Я сначала не понимал, о чем он. Я думал, что все его сослуживцы погибли, и сочувствовал ему. Вообще я слушал всех, печалился со всеми и радовался, но мне постоянно было стыдно, что сам я ничего не могу сказать о моих бутаковцах. Я помнил свой последний миг, призыв к орудию, помнил, что у меня не было права отвлекаться, не было права отдаться чувствам. У меня было лишь право хладнокровно стрелять. И рассказывать об этом, конечно же, было по меньшей мере смешно и глупо - хорош, командир, не знающий о судьбе своего подразделения! Потому я сочувствовал подпоручику Кутыреву и завидовал ему - он ведь знал о своих людях, знал, что все они погибли, и сам он, исполнив долг, умирает в госпитале.

Думаю, не следует говорить, как я обрадовался, когда мне принесли письмо, оказавшееся от бутаковцев, точнее, от сотника Томлина Григория Севостьяновича. Особенно радостно было получить письмо еще и потому, что последние минуты боя, мои минуты, я вел себя с казаками не лучшим образом.

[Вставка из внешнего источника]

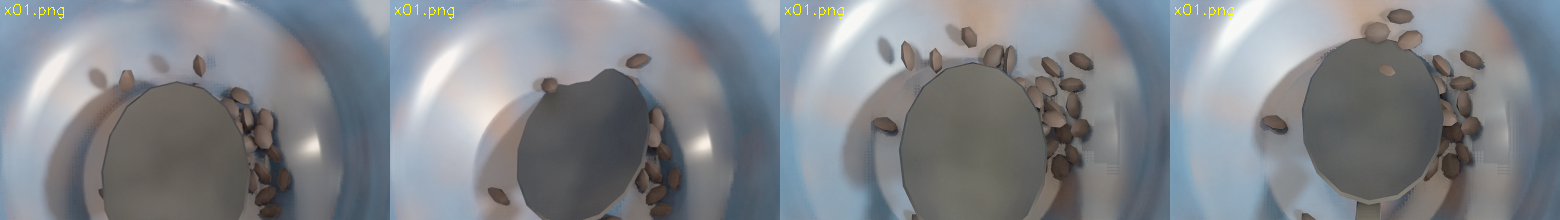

Теперь же письмо говорило, что казаки меня помнили, обо мне беспокоились - то есть не таили на меня зла. Я с жадностью схватился читать его и вдруг понял, о чем говорил подпоручик Кутырев, потому что вспомнил - точно в таком же состоянии глубокой старости, когда рядом никого из сверстников уже нет, я тоже жил. И было это не знаю уж на какой день нашего боя. Я уже был контужен, но боем руководил. Я вспомнил - мы удержались на Марфутке. Мы остановили неприятеля и встали друг против друга. Мы промерзли так, что кипяток остывал во рту. По крайней мере, мне так запомнилось. Неприятель перестал стрелять. Видимо, была сильная пурга, а потом опять прояснилось. И я помню, что мы замерзли. Вы бы знали, что это такое - сверкающая тишина в горных снегах. С ней не сравнится ни одна колыбельная песня ни одной самой любящей и доброй матери. Я стал старым. Мне исполнилось девяносто лет. Я реально ощущал возраст. Я это ощутил и захотел поднять казаков в атаку. Если неприятель не стреляет - надо заставить его стрелять, надо просто подняться в атаку. Я это ощутил и открыл глаза. Я нимало удивился, увидев над собой войлочную подстежку, закуржавленную моим дыханием. Я понял - казаки решили меня сберечь. Я понял, как это подло - быть сбереженным. Мне следовало подняться в атаку. Я начал вставать, но оказалось, что я не просто лежал в палатке. Я еще был в эти войлочные подстежки заботливо увернут. Я взбесился от такой заботы. Не помню, как я одной рукой одолел путы. Я выбрался наружу. Я не стал оглядываться. Я вынул шашку и пошел за бруствер.

- Полусотня! - сказал я.

Я это сказал по привычке. Ведь я был одиноким стариком, дожившим до девяноста лет. Я не хотел оставаться в одиночестве. Я злобно кричал на казаков, когда они не могли четко исполнить моих команд. Но я не имел на них злобы. Я их любил. И без них я не хотел пребывать в никому не нужном моем девяностолетнем возрасте. Ничуть я не имел злобы и на неприятеля. Ведь пока он стрелял - мы были живы. Он обеспечивал нам жизнь - и с какой стати я должен был его ненавидеть? А теперь по его милости мы умерли. Он перестал стрелять, и мы умерли. Я понял, что теперь его ненавижу. Я сказал:

- Полусотня!

Я сам себя не услышал. Но ведь я помнил, что я так сказал. Нам нужна была стрельба. Я пошел, чтобы вызвать стрельбу. Неприятель же не стрелял. Я сказал:

- Сейчас встречу первого же и буду медленно кромсать его шашкой, чтобы он кричал, чтобы все слышали и стреляли.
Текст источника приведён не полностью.